Parallel lernen wir einen Jungen namens Bobby kennen, der von seinen Eltern auf eine Militärschule geschickt wird und dort entdecken muss, dass ihn andere Jungen sehr reizen. Doch diese Neigungen führen zu Gewaltausbrüchen, sodass er einen Mitschüler schwer verletzt und der Schule verwiesen wird. Zu Hause bei seinen Eltern dauert es schließlich nicht lange, bis Bobby einen Nachbarsjungen brutal ermordet …

_Parallele Welten_

In zwei Handlungssträngen erzählt uns James W. Nichol die Geschichte von Walker und Bobby, ohne dem Leser zu früh zu verraten, wie beide Lebensläufe miteinander zusammenhängen. Zunächst widmet Nichol sich dabei der Vorstellung Walkers und der beginnenden Suche nach seiner eigenen Herkunft. Er präsentiert uns neben Walker auch eine weitere Hauptfigur dieses Romans, nämlich Krista, die den nächtlichen Taxifunk betreut. Erst später erzählt eine Rückblende aus Bobbys Leben und seiner Schulzeit. Jedoch dauert es einige Zeit, bis der Leser erfährt, welch abartige Neigungen
Bobby entwickelt.

Beim Lesen und Zurechtfinden in diesem Buch ist erhöhte Aufmerksamkeit gefordet, da Bobbys Geschichte nicht durchweg chronologisch erzählt wird, sondern häufiger in den Zeiten hin und her springt. Dabei begegnen uns zahlreiche Figuren, deren Namen man sich meist gut einprägen sollte, um der weiteren Erzählung folgen zu können. Als reiner Unterhaltungsroman ist „Ausgesetzt“ daher eher weniger geeignet.
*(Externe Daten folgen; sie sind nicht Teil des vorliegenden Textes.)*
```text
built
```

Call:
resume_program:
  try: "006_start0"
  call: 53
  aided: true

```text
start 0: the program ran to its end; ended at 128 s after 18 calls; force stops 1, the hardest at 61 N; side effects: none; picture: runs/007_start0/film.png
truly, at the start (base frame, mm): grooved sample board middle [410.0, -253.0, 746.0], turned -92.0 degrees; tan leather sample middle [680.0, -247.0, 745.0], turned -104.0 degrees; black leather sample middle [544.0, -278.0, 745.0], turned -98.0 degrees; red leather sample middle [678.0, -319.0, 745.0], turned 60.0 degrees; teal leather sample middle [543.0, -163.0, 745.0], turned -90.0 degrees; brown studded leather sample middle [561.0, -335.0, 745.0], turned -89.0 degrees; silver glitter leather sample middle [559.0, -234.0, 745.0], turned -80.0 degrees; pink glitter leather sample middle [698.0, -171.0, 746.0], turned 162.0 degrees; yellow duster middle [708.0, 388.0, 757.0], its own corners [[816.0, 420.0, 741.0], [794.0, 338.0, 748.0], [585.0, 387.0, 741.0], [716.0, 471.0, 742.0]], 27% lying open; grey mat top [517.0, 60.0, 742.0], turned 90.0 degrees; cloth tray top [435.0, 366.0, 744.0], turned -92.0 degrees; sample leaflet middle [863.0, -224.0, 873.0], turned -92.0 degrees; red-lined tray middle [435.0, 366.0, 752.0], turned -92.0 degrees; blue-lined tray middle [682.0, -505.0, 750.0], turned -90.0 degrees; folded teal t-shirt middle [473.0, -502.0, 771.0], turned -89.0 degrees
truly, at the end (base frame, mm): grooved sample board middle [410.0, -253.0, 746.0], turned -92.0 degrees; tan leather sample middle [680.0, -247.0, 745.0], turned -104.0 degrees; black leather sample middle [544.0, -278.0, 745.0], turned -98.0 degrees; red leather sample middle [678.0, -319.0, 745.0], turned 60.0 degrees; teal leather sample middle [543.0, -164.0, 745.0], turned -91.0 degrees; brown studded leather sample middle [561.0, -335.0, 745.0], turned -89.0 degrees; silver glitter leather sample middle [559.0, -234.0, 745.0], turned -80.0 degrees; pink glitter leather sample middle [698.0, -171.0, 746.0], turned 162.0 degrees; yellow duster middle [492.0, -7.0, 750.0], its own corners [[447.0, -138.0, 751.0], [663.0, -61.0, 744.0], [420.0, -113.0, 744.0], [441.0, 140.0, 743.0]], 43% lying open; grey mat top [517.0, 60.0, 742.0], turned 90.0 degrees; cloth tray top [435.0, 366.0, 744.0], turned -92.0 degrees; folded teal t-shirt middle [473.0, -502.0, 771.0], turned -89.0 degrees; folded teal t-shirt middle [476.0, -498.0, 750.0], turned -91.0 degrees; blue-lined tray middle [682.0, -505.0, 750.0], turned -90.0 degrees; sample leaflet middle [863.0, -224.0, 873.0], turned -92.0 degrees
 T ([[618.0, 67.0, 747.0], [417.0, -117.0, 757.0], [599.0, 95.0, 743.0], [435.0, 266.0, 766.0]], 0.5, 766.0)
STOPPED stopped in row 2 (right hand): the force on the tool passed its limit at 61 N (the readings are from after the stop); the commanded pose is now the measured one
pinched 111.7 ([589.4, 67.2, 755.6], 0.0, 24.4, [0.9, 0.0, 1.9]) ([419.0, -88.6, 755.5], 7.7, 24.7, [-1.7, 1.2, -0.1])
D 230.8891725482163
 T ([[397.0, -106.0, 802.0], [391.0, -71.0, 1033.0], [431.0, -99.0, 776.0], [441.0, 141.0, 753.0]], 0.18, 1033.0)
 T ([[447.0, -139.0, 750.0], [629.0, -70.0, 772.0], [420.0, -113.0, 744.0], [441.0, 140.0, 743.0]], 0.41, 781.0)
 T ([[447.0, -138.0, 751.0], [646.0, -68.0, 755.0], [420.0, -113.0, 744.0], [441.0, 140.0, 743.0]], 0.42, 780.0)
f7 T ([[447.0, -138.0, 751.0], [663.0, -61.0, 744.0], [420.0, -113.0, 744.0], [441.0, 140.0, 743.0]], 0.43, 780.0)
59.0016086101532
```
Dennoch versteht es James W. Nichol, seine Leser bei Laune zu halten und an das Buch zu fesseln. Nur häppchenweise erzählt er uns Bobbys Geschichte, sodass wir lange brauchen, um die Verbindungen zwischen Bobby und Walker zu erahnen. Auch streut Nichol zwischendurch einige Überraschungsmomente ein und schafft es, seine Leser erfolgreich an der Nase herumzuführen. Stets an den entscheidenden Stellen wechselt Nichol die Perspektive und widmet sich dem jeweils anderen Handlungsstrang, sodass man immer verleitet ist weiterzublättern, um die Geheimnisse um Walker Devereaux aufzudecken.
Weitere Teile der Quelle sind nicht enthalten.